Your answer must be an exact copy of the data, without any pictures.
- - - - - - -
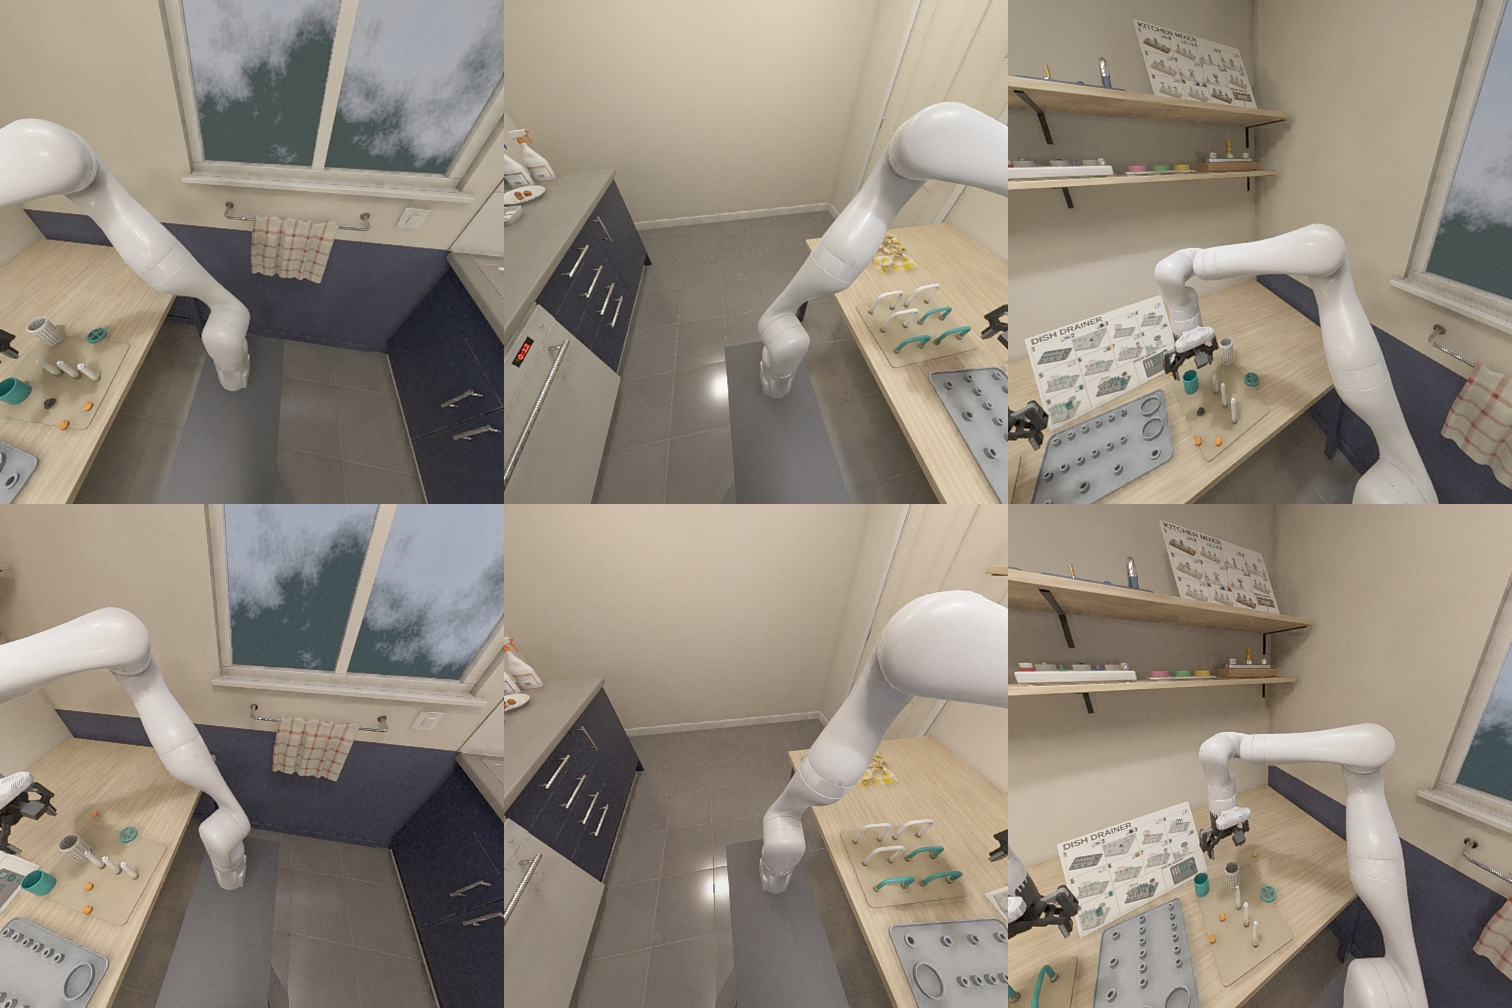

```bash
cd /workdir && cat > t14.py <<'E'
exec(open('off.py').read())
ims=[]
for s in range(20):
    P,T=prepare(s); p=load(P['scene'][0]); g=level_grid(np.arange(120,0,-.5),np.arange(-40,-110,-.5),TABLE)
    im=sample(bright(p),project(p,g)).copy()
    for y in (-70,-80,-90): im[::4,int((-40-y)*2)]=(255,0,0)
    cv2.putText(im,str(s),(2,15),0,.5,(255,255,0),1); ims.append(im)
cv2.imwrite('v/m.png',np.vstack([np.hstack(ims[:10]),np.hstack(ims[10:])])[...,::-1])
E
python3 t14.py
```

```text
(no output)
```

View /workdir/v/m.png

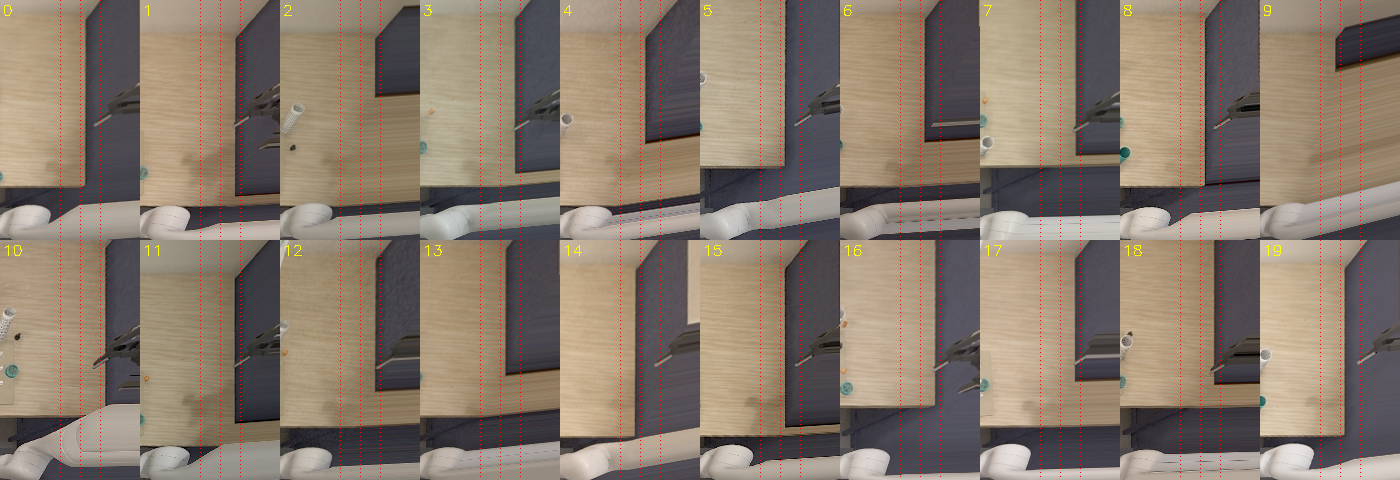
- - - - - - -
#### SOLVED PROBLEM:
```bash
cd /workdir && cat > t14.py <<'E'
exec(open('off.py').read())
ims=[]
for s in range(20):
    P,T=prepare(s); p=load(P['scene'][0]); g=level_grid(np.arange(120,0,-.5),np.arange(-40,-110,-.5),TABLE)
    im=sample(bright(p),project(p,g)).copy()
    for y in (-70,-80,-90): im[::4,int((-40-y)*2)]=(255,0,0)
    cv2.putText(im,str(s),(2,15),0,.5,(255,255,0),1); ims.append(im)
cv2.imwrite('v/m.png',np.vstack([np.hstack(ims[:10]),np.hstack(ims[10:])])[...,::-1])
E
python3 t14.py
```

```text
(no output)
```

View /workdir/v/m.png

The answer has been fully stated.